The cost part is what really matters at scale. LFP batteries don't need cobalt. They use iron and phosphate, which are cheap and widely available. That cost advantage compounds across millions of vehicles. It's a large part of why BYD can sell a small EV in China for under $15,000 and still make money.

Tesla noticed. In 2021, they quietly switched their Standard Range Model 3 and Model Y to LFP batteries supplied by CATL. They didn't make a big announcement about it. But the move acknowledged something the Western auto industry had been reluctant to admit: that the Chinese approach to battery chemistry was producing better outcomes at lower cost.

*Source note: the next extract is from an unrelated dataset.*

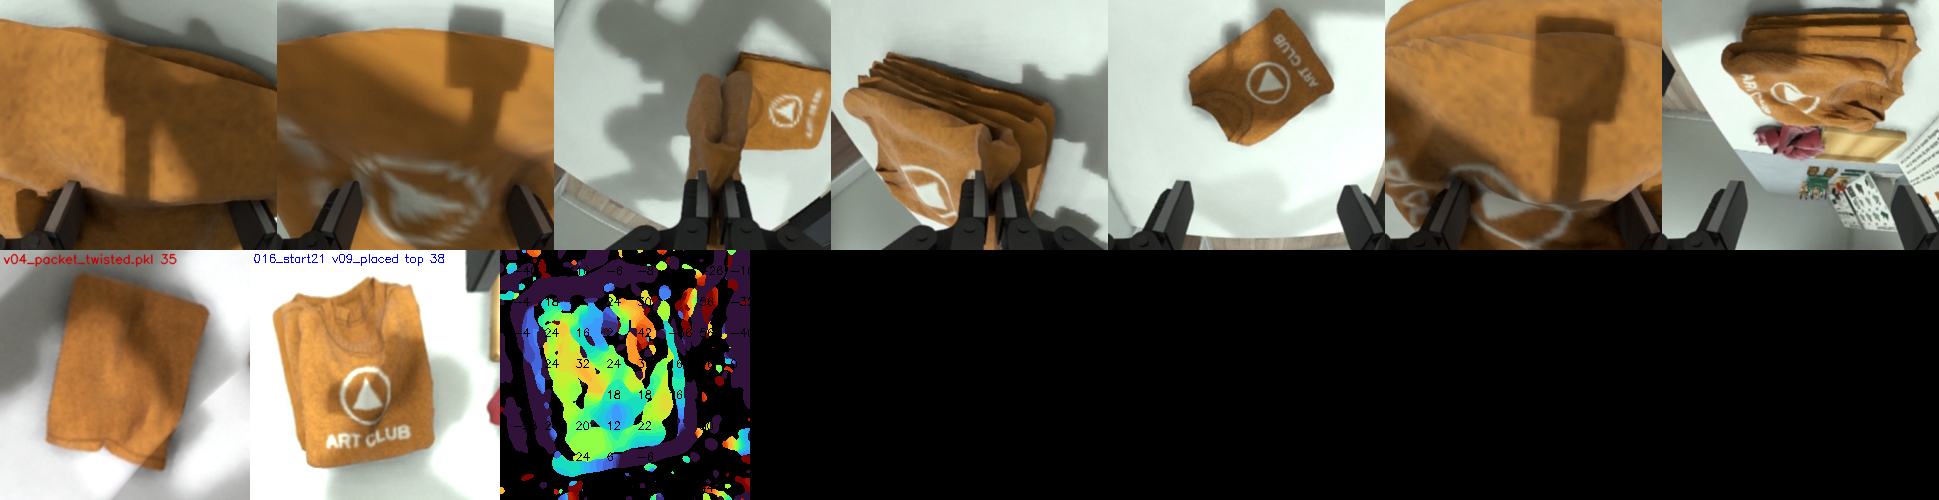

CATL Is Probably the Most Important Company Most People Haven't Heard Of

Contemporary Amperex Technology Co. Limited (CATL) is the world's largest EV battery manufacturer. It supplies batteries to Tesla, BMW, Volkswagen, Hyundai, Mercedes, Stellantis, and a long list of others. In 2023, it held roughly 37% of the global EV battery market.

To put that in perspective: a significant portion of every major European EV contains a battery made in China by a Chinese company. The European auto industry spent decades building a narrative about engineering supremacy. That narrative runs into some friction when the battery — the most expensive single component in an EV, typically 30-40% of the vehicle's total cost — comes from Ningde, Fujian.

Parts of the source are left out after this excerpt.